Be that as it may, it's not normal in this business culture and it potentially makes everyone else feel uncomfortable.

I've actually witnessed an increasing occurrence of young employees involving their parents in their work lately, mind. This has gone as far as (not me, but my much less sarcastic colleague, luckily for everyone involved) getting a phone call from an employee's dad looking to discuss his son's work performance.

The thing is, it's inappropriate. When I hire someone, I hire them, not their mum, dad and cahoot of siblings along with the person I wish to pay for their skills. We have office dos with plus ones. Normally, these would be partners or even friends, but technically there's nothing that would stop an employee from bringing mum instead. But as managers and employers were not accountable to our employees' families. We're they not adults capable of looking after their own affairs they'd have no place working here.

I know the partners of most of my longer-serving colleagues, bosses and direct subordinates. In some cases, I've met the kids. Same story vice versa. But that does not mean their families have a right to know about me. It means they have a right to ask me if I'd like to come to their family party or they have a right to offer their family to take them to a family event organised by the firm.

Sorry, no, it's still utterly bizarre.

ImNotYourToy · 11/02/2019 21:53

Thanks all. She is Asian. So I can understand! I just felt a little bit odd that's all. I did apologise and say I am not comfortable with it and hopefully she did did not feel too offended!

OP posts:
redandyellowandpinkandgreen99 · 11/02/2019 22:12

Agree with @deadliftgirl

I think it's very mean to call the OP's colleague weird and odd and freaky like some have! Some people like to take photos of people as they want to remember that moment in time, or want to show people/family what their colleagues look like.

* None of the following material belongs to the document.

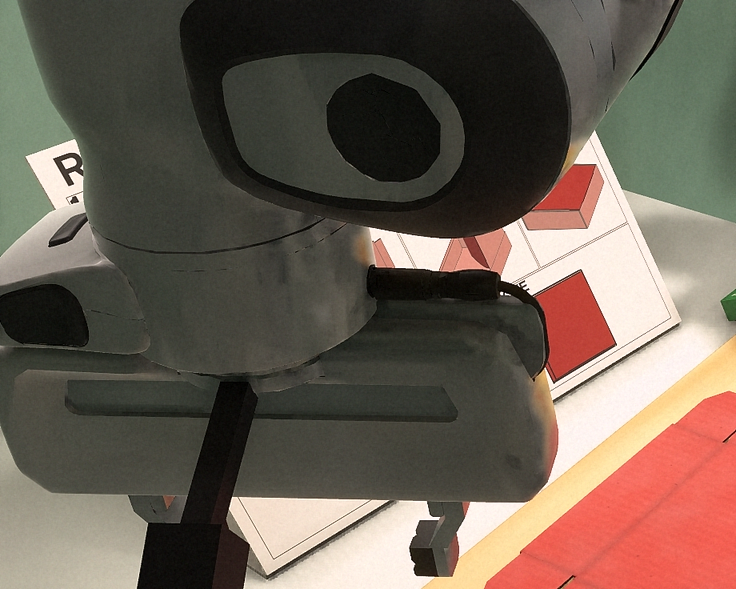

I also find it bizarre when people kick off good and proper about having a photo taken. Yeah I get that (some) people don't like having photos taken (because they think they're ugly apparently!) but some people act like they're being asked to donate a kidney to a stranger for a fiver!

Also, many people who whine when you want to take a photo, are quite happy to put 100's of pics on snapchat, and instagram, and facebook, of photoshopped pics they have taken themselves, from above to make them look 20% lighter/thinner. So they cannot bear to have a photo taken that actually shows what they actually look like!

I went to a Christmas works do in December, and one woman (a 29 y.o.) kept yelling at ANYone who even ATTEMPTED to take a photo if she thought she was in the shot. It was a fucking CHRISTMAS PARTY, people were taking photos. Get over it you ridiculous precious bint! Hmm

She took about 50 fucking selfies though. Silly cow.

People are entitled to not want their pic taken with a colleague, but there's no need to act like she asked you to donate your heart to her dog.

punishmepunisher · 11/02/2019 22:13

So is it a cultural thing? Where in Asia is she from? I wouldn't have had a clue.